Saturday 10 October 2009

New SCGRG website


http://scgrg.org/committee/

Thursday 1 October 2009

Introducing the new SCGRG website

Thanks to Phil for this final message and, of course, for all his work with the SCGRG over the last three years. I’m delighted, and daunted, to follow his enthusiastic lead as chair for the next three years. It is great to be taking the helm with the group’s membership and finances in such a healthy shape, and with the support of a large and vibrant committee. Continuing to build a sense of both identity and inclusion is always a challenge with a large group, but given our depth and breadth I look forward to sustaining and building on the diversity of group activities.

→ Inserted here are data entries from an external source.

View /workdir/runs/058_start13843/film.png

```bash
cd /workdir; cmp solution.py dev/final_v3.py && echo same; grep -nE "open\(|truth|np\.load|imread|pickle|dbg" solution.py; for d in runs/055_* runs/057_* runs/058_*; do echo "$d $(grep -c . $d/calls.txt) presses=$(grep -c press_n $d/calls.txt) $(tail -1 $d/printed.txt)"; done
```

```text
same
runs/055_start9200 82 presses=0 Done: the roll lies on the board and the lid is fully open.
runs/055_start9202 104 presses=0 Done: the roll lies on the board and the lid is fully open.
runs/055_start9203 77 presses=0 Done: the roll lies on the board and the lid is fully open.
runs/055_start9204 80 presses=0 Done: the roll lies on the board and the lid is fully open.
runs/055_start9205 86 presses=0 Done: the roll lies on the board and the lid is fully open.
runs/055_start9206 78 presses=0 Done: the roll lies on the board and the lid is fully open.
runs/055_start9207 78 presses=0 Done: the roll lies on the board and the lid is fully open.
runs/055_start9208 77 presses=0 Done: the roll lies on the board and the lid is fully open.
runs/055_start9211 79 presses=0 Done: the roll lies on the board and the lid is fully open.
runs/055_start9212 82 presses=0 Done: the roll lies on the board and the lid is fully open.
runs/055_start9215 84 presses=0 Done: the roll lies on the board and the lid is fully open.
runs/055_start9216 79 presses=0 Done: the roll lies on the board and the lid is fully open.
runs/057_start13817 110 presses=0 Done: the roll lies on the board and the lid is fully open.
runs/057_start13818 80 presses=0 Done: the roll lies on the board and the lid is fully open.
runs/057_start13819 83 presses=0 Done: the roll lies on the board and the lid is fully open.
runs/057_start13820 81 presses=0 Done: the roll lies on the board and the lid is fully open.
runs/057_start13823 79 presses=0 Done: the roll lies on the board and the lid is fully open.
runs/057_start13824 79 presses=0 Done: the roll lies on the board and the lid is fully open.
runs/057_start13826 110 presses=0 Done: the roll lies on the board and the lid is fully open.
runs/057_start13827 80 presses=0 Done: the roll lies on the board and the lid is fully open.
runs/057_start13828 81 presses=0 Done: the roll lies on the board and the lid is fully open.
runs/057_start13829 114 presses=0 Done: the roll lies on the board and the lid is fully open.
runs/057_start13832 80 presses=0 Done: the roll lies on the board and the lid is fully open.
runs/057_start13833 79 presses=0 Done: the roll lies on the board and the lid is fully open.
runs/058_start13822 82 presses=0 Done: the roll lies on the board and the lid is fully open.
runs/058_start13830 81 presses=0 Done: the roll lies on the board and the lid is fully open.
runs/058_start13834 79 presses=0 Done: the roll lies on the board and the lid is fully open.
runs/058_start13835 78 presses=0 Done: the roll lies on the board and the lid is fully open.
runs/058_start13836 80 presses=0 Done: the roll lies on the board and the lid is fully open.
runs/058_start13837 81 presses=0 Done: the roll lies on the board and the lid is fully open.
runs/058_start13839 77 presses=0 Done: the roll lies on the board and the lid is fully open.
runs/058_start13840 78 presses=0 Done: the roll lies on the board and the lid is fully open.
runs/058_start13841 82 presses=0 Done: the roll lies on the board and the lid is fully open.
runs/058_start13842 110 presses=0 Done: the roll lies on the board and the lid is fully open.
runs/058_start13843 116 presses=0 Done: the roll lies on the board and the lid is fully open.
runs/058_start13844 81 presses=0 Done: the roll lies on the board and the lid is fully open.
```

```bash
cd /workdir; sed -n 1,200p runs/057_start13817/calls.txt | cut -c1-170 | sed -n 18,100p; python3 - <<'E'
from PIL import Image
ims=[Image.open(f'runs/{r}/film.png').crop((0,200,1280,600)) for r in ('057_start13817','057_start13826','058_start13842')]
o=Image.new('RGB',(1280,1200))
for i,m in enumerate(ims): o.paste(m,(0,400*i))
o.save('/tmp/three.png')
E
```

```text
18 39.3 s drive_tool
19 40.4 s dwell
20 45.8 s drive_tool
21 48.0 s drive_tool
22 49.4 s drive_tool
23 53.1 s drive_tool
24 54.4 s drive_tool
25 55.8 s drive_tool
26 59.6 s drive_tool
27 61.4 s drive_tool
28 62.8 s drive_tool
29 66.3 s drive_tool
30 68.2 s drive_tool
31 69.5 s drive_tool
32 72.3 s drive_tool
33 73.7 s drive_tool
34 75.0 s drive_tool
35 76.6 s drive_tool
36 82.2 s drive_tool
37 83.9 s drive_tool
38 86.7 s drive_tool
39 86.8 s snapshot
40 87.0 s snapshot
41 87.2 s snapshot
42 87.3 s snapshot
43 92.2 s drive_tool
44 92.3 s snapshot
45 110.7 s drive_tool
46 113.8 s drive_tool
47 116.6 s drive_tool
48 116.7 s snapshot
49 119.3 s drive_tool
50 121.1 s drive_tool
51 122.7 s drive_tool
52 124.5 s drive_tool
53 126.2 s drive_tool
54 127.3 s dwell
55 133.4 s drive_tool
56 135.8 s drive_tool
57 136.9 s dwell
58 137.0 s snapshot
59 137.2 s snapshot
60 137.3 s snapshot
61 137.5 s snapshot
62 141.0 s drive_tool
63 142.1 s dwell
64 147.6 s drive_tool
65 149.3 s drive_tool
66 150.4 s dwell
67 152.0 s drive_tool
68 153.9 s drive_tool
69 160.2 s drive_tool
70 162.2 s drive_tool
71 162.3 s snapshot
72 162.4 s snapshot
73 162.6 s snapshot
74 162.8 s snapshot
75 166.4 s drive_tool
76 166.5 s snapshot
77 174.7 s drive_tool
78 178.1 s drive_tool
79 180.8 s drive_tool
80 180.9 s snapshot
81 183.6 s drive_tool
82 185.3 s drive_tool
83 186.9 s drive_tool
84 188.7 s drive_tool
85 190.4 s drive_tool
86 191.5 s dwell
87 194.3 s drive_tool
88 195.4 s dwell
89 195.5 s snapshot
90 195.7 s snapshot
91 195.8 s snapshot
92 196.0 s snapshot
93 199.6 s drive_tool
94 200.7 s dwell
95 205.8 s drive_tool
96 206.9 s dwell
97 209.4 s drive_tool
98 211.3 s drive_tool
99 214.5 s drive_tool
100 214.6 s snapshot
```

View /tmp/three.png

A first step in this has been to develop a new website, pulling news, reports, links and more together in one place. I hope this will let everyone know more about what we do, and what we can do. It is still under development, and we welcome your feedback on this, and the other ways in which we are representing your interests. You can post comments on the web, get in touch with me, or send a note to committee members. We look forward to hearing from you via our new site at scgrg.org.

all the best,

Gail

Friday 4 September 2009

Goodbye


This will be my last post here (give or take) as I've now stepped down after my three years as Chair of the Group and am delighted that Gail Davis will be succeeding me. She'll be posting here in due course and will report on the AGM and the future plans for the group.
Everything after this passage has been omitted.